Signs We Are In a Rolling Recession

There are indicators of slowing employment growth in interest rate-sensitive industries.

Is there a recession coming/? For all those asking, RealPage says there are signs of one already here — a rolling recession in industries that are particularly vulnerable to interest rates.

The discussion about inflation and a recession has largely been one of “will it come” or can the country count on a soft landing/? But the RealPage blog post is a reminder that there are other alternatives.

Jamie Dimon, chief executive of JP Morgan Chase and frequent risk-managing pessimist has been warning about potential stagflation for many months. In such a scenario, inflation runs hot, growth is low, and unemployment, high. It was the scourge of the 1970s.

A rolling recession is different. Instead of an unusual collection of mismatched characteristics, there is a recession but one that doesn’t act evenly across the entire economy. Only certain industries feel the crunch at a time. The slowdown moves from one part of the economy to another, taking turns. The World Economic Forum mentioned in March 2023 that multiple global economists thought the United States might be in a rolling recession.

In December 2023, Cushman Wakefield’s 2024 U.S. Macro Outlook called the U.S. economic condition a rolling recession. “The backdrop for CRE in our baseline forecast is one with many shades of grey,” Rebecca Rockey, Cushman Wakefield deputy chief economist and principal author of the report, said at the time in prepared comments. “Some sectors that are decelerating will probably surprise onlookers with their resilience—such as what we envision for industrial and multifamily demand.
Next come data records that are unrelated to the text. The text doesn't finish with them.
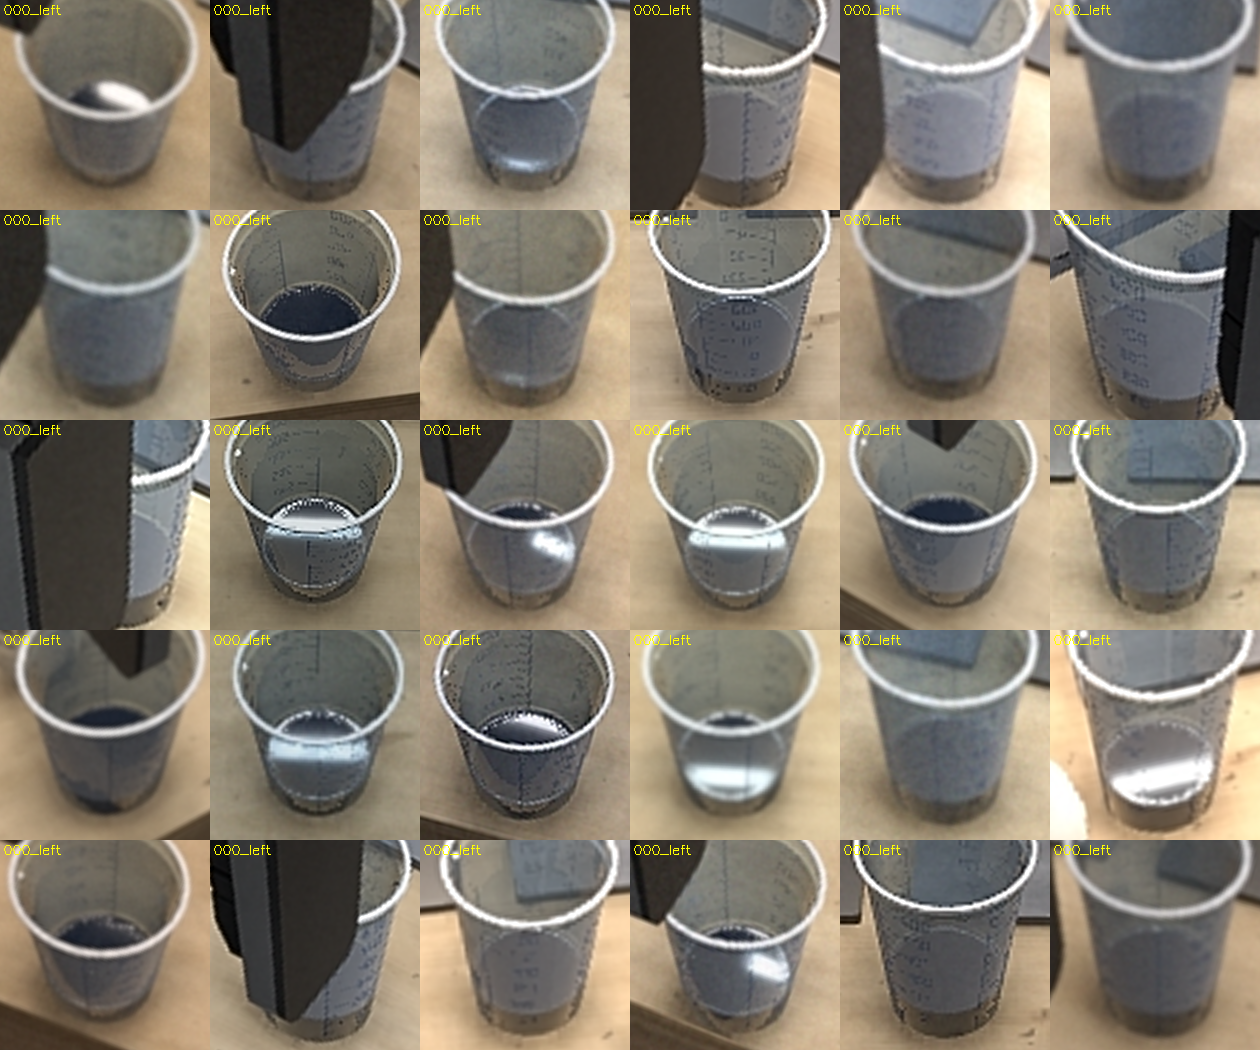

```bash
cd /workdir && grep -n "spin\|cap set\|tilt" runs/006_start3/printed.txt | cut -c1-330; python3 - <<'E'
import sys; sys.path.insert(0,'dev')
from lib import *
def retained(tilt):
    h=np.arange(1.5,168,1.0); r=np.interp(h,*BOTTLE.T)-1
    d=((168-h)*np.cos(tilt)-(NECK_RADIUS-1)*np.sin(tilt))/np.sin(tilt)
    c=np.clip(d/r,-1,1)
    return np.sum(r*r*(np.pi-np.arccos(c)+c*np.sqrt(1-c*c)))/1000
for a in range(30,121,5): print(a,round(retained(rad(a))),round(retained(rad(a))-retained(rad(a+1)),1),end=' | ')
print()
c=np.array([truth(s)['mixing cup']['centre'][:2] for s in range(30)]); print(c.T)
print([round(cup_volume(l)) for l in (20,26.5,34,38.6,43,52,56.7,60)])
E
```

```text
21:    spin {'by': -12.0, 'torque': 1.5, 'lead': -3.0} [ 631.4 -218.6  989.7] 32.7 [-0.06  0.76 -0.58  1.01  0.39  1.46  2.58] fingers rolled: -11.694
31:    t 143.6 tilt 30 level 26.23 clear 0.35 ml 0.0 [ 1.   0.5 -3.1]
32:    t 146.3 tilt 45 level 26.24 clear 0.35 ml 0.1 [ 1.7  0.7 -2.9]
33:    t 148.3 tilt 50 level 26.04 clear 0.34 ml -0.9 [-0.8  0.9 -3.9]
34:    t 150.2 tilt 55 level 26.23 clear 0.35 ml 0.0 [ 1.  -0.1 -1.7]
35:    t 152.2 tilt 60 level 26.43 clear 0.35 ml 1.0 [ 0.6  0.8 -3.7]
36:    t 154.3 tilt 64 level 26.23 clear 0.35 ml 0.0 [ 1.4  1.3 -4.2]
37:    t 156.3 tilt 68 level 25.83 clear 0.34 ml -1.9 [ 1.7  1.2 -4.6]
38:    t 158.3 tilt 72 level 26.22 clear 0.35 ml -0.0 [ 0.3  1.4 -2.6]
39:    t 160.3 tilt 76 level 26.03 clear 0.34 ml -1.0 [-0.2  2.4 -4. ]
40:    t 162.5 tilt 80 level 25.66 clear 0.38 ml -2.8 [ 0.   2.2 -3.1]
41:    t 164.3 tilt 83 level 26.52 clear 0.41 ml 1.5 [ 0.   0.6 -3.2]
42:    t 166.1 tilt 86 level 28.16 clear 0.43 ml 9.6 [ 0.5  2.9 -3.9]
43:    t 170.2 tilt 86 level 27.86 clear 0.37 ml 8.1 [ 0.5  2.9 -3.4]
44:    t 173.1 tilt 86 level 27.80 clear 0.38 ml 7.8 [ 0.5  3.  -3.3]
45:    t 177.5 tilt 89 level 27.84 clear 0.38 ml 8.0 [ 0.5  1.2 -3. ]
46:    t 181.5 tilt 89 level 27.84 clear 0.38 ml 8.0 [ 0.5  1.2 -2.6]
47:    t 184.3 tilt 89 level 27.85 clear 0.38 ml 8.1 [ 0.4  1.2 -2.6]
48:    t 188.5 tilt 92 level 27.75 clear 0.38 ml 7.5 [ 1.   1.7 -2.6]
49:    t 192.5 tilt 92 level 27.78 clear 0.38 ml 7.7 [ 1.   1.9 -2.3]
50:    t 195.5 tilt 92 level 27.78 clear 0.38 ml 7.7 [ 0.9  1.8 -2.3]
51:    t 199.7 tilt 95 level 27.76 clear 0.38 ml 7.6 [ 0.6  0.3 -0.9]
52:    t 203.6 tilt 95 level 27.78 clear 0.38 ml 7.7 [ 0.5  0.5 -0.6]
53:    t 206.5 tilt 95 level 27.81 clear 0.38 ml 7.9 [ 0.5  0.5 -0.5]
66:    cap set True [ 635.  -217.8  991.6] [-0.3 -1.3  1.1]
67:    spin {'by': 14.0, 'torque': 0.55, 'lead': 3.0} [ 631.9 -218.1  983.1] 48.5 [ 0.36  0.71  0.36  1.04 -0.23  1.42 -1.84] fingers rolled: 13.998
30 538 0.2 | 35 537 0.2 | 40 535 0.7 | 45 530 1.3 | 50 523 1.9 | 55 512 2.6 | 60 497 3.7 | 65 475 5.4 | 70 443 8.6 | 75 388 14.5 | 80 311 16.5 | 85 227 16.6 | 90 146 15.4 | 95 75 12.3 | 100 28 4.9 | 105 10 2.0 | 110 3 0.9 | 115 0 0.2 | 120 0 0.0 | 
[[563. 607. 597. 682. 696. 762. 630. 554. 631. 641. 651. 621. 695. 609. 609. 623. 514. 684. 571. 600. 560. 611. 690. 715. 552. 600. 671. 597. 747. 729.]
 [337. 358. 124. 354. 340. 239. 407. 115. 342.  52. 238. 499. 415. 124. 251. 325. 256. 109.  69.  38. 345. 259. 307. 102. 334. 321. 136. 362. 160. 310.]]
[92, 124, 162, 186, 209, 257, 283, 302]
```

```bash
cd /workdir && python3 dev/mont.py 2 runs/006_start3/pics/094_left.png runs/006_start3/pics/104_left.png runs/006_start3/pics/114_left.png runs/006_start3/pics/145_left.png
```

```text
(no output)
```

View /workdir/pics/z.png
As for retail, limited supply puts a cap on just how high retail vacancy will go.”

So, the thought isn’t new.

“The highest wage sectors such as Information (largely tech jobs), Professional and Business Services (office-based jobs) and Financial Activities have seen interest rate pressures erode recent growth,” Carl Whitaker, director of research and analysis of market analytics for RealPage, wrote. “Conversely, sectors like Education and Health Services and Government, which are understandably well insulated from interest rates, are still achieving good to great growth, according to recent data from the Bureau of Labor Statistics.”

He suggested that two sectors warrant monitoring over the next few months: construction and also leisure and hospitality services. “Construction seems like it’s bound to ease,” Whitaker wrote. “Leisure and Hospitality Services has boomed due to pandemic-era excess savings, but with those savings burning off how long will that sector continue to see its strong growth?”

He also noted that the “still-resilient overall nature of job growth has been a boon for [multifamily] demand” and any drag on higher wage sectors hasn’t hurt Class-A multifamily.